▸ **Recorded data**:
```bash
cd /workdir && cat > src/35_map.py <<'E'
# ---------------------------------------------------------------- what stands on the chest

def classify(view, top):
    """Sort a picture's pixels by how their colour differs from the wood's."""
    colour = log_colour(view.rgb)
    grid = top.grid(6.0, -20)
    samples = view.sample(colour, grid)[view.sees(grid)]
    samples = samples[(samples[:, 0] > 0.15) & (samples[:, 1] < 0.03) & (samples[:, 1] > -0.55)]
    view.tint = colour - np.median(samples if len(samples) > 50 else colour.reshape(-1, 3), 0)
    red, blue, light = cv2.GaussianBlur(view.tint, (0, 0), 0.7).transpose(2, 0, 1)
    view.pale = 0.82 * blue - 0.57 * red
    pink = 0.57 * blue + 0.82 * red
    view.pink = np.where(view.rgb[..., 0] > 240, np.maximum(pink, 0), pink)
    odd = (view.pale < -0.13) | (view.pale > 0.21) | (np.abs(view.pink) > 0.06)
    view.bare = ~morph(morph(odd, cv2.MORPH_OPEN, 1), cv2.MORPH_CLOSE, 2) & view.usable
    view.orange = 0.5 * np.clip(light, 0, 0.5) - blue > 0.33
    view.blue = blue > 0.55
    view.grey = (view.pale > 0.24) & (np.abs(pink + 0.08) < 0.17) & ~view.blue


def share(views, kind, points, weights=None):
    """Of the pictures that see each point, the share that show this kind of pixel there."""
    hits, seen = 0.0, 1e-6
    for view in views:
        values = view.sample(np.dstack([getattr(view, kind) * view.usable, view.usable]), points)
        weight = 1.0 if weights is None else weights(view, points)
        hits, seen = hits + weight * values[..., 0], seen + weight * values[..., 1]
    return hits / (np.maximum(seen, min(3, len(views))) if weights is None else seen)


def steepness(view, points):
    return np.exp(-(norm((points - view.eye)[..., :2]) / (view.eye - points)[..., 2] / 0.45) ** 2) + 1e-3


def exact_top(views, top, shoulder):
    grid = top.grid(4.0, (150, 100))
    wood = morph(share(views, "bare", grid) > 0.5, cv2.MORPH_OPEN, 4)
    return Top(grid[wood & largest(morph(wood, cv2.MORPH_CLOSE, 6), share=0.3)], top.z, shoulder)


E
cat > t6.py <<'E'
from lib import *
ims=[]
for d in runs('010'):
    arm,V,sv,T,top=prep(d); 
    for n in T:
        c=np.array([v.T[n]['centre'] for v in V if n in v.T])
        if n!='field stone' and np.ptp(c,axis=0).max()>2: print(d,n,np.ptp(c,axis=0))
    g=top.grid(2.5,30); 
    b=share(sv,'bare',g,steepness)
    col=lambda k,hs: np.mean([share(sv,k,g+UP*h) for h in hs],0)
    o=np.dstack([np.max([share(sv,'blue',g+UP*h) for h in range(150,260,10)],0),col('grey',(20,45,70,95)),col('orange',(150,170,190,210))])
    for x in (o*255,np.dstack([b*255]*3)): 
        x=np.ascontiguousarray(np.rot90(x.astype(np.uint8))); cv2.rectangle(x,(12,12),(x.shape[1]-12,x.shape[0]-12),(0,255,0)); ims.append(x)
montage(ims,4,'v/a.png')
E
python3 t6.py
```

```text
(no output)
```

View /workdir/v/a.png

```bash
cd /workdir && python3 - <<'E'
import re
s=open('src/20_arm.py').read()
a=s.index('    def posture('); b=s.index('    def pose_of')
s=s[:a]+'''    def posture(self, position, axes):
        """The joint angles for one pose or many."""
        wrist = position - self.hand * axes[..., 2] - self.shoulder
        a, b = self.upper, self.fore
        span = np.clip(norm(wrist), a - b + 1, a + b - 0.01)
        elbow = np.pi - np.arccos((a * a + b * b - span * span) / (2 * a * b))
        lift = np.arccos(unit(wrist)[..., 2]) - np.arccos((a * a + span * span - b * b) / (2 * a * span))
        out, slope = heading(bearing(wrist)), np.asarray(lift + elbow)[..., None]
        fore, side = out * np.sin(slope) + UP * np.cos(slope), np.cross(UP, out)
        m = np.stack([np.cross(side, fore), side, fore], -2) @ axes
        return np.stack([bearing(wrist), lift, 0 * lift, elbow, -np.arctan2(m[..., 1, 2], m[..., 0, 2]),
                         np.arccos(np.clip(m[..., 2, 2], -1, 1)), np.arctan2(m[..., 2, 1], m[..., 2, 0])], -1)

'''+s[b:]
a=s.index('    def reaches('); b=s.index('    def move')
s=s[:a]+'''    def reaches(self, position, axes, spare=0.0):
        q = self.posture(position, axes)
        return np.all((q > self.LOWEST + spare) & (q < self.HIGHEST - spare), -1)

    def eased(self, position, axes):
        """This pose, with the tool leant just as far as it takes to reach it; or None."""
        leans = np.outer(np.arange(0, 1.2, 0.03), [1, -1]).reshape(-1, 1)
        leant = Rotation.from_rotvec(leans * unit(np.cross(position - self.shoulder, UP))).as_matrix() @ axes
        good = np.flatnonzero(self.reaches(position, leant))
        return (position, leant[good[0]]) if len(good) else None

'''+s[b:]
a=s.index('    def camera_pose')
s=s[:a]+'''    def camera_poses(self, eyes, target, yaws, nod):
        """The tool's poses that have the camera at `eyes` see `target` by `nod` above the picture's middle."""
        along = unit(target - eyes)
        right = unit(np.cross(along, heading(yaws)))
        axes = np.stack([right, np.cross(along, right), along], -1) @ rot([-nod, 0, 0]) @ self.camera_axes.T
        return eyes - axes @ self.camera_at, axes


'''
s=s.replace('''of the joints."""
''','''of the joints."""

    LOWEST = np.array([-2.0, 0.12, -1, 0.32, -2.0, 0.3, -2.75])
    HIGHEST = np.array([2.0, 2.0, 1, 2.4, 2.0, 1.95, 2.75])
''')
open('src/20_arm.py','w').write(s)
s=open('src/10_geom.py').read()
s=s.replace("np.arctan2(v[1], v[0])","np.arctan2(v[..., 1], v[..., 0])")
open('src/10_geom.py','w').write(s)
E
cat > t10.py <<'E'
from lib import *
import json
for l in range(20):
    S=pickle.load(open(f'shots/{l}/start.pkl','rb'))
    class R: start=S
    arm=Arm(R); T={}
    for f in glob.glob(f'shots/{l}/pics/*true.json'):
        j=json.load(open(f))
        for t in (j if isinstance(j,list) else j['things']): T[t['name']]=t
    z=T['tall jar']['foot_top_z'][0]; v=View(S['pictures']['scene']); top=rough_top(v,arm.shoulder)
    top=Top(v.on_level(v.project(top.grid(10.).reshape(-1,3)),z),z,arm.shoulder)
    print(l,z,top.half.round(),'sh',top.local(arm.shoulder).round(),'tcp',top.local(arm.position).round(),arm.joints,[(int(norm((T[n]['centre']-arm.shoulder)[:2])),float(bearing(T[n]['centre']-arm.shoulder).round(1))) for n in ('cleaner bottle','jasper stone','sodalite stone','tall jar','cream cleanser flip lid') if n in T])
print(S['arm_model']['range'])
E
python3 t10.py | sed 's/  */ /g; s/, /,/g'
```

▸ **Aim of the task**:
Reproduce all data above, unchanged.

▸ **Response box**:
```bash
cd /workdir && cat > src/35_map.py <<'E'
# ---------------------------------------------------------------- what stands on the chest

def classify(view, top):
    """Sort a picture's pixels by how their colour differs from the wood's."""
    colour = log_colour(view.rgb)
    grid = top.grid(6.0, -20)
    samples = view.sample(colour, grid)[view.sees(grid)]
    samples = samples[(samples[:, 0] > 0.15) & (samples[:, 1] < 0.03) & (samples[:, 1] > -0.55)]
    view.tint = colour - np.median(samples if len(samples) > 50 else colour.reshape(-1, 3), 0)
    red, blue, light = cv2.GaussianBlur(view.tint, (0, 0), 0.7).transpose(2, 0, 1)
    view.pale = 0.82 * blue - 0.57 * red
    pink = 0.57 * blue + 0.82 * red
    view.pink = np.where(view.rgb[..., 0] > 240, np.maximum(pink, 0), pink)
    odd = (view.pale < -0.13) | (view.pale > 0.21) | (np.abs(view.pink) > 0.06)
    view.bare = ~morph(morph(odd, cv2.MORPH_OPEN, 1), cv2.MORPH_CLOSE, 2) & view.usable
    view.orange = 0.5 * np.clip(light, 0, 0.5) - blue > 0.33
    view.blue = blue > 0.55
    view.grey = (view.pale > 0.24) & (np.abs(pink + 0.08) < 0.17) & ~view.blue


def share(views, kind, points, weights=None):
    """Of the pictures that see each point, the share that show this kind of pixel there."""
    hits, seen = 0.0, 1e-6
    for view in views:
        values = view.sample(np.dstack([getattr(view, kind) * view.usable, view.usable]), points)
        weight = 1.0 if weights is None else weights(view, points)
        hits, seen = hits + weight * values[..., 0], seen + weight * values[..., 1]
    return hits / (np.maximum(seen, min(3, len(views))) if weights is None else seen)


def steepness(view, points):
    return np.exp(-(norm((points - view.eye)[..., :2]) / (view.eye - points)[..., 2] / 0.45) ** 2) + 1e-3


def exact_top(views, top, shoulder):
    grid = top.grid(4.0, (150, 100))
    wood = morph(share(views, "bare", grid) > 0.5, cv2.MORPH_OPEN, 4)
    return Top(grid[wood & largest(morph(wood, cv2.MORPH_CLOSE, 6), share=0.3)], top.z, shoulder)


E
cat > t6.py <<'E'
from lib import *
ims=[]
for d in runs('010'):
    arm,V,sv,T,top=prep(d); 
    for n in T:
        c=np.array([v.T[n]['centre'] for v in V if n in v.T])
        if n!='field stone' and np.ptp(c,axis=0).max()>2: print(d,n,np.ptp(c,axis=0))
    g=top.grid(2.5,30); 
    b=share(sv,'bare',g,steepness)
    col=lambda k,hs: np.mean([share(sv,k,g+UP*h) for h in hs],0)
    o=np.dstack([np.max([share(sv,'blue',g+UP*h) for h in range(150,260,10)],0),col('grey',(20,45,70,95)),col('orange',(150,170,190,210))])
    for x in (o*255,np.dstack([b*255]*3)): 
        x=np.ascontiguousarray(np.rot90(x.astype(np.uint8))); cv2.rectangle(x,(12,12),(x.shape[1]-12,x.shape[0]-12),(0,255,0)); ims.append(x)
montage(ims,4,'v/a.png')
E
python3 t6.py
```

```text
(no output)
```

View /workdir/v/a.png

```bash
cd /workdir && python3 - <<'E'
import re
s=open('src/20_arm.py').read()
a=s.index('    def posture('); b=s.index('    def pose_of')
s=s[:a]+'''    def posture(self, position, axes):
        """The joint angles for one pose or many."""
        wrist = position - self.hand * axes[..., 2] - self.shoulder
        a, b = self.upper, self.fore
        span = np.clip(norm(wrist), a - b + 1, a + b - 0.01)
        elbow = np.pi - np.arccos((a * a + b * b - span * span) / (2 * a * b))
        lift = np.arccos(unit(wrist)[..., 2]) - np.arccos((a * a + span * span - b * b) / (2 * a * span))
        out, slope = heading(bearing(wrist)), np.asarray(lift + elbow)[..., None]
        fore, side = out * np.sin(slope) + UP * np.cos(slope), np.cross(UP, out)
        m = np.stack([np.cross(side, fore), side, fore], -2) @ axes
        return np.stack([bearing(wrist), lift, 0 * lift, elbow, -np.arctan2(m[..., 1, 2], m[..., 0, 2]),
                         np.arccos(np.clip(m[..., 2, 2], -1, 1)), np.arctan2(m[..., 2, 1], m[..., 2, 0])], -1)

'''+s[b:]
a=s.index('    def reaches('); b=s.index('    def move')
s=s[:a]+'''    def reaches(self, position, axes, spare=0.0):
        q = self.posture(position, axes)
        return np.all((q > self.LOWEST + spare) & (q < self.HIGHEST - spare), -1)

    def eased(self, position, axes):
        """This pose, with the tool leant just as far as it takes to reach it; or None."""
        leans = np.outer(np.arange(0, 1.2, 0.03), [1, -1]).reshape(-1, 1)
        leant = Rotation.from_rotvec(leans * unit(np.cross(position - self.shoulder, UP))).as_matrix() @ axes
        good = np.flatnonzero(self.reaches(position, leant))
        return (position, leant[good[0]]) if len(good) else None

'''+s[b:]
a=s.index('    def camera_pose')
s=s[:a]+'''    def camera_poses(self, eyes, target, yaws, nod):
        """The tool's poses that have the camera at `eyes` see `target` by `nod` above the picture's middle."""
        along = unit(target - eyes)
        right = unit(np.cross(along, heading(yaws)))
        axes = np.stack([right, np.cross(along, right), along], -1) @ rot([-nod, 0, 0]) @ self.camera_axes.T
        return eyes - axes @ self.camera_at, axes


'''
s=s.replace('''of the joints."""
''','''of the joints."""

    LOWEST = np.array([-2.0, 0.12, -1, 0.32, -2.0, 0.3, -2.75])
    HIGHEST = np.array([2.0, 2.0, 1, 2.4, 2.0, 1.95, 2.75])
''')
open('src/20_arm.py','w').write(s)
s=open('src/10_geom.py').read()
s=s.replace("np.arctan2(v[1], v[0])","np.arctan2(v[..., 1], v[..., 0])")
open('src/10_geom.py','w').write(s)
E
cat > t10.py <<'E'
from lib import *
import json
for l in range(20):
    S=pickle.load(open(f'shots/{l}/start.pkl','rb'))
    class R: start=S
    arm=Arm(R); T={}
    for f in glob.glob(f'shots/{l}/pics/*true.json'):
        j=json.load(open(f))
        for t in (j if isinstance(j,list) else j['things']): T[t['name']]=t
    z=T['tall jar']['foot_top_z'][0]; v=View(S['pictures']['scene']); top=rough_top(v,arm.shoulder)
    top=Top(v.on_level(v.project(top.grid(10.).reshape(-1,3)),z),z,arm.shoulder)
    print(l,z,top.half.round(),'sh',top.local(arm.shoulder).round(),'tcp',top.local(arm.position).round(),arm.joints,[(int(norm((T[n]['centre']-arm.shoulder)[:2])),float(bearing(T[n]['centre']-arm.shoulder).round(1))) for n in ('cleaner bottle','jasper stone','sodalite stone','tall jar','cream cleanser flip lid') if n in T])
print(S['arm_model']['range'])
E
python3 t10.py | sed 's/  */ /g; s/, /,/g'
```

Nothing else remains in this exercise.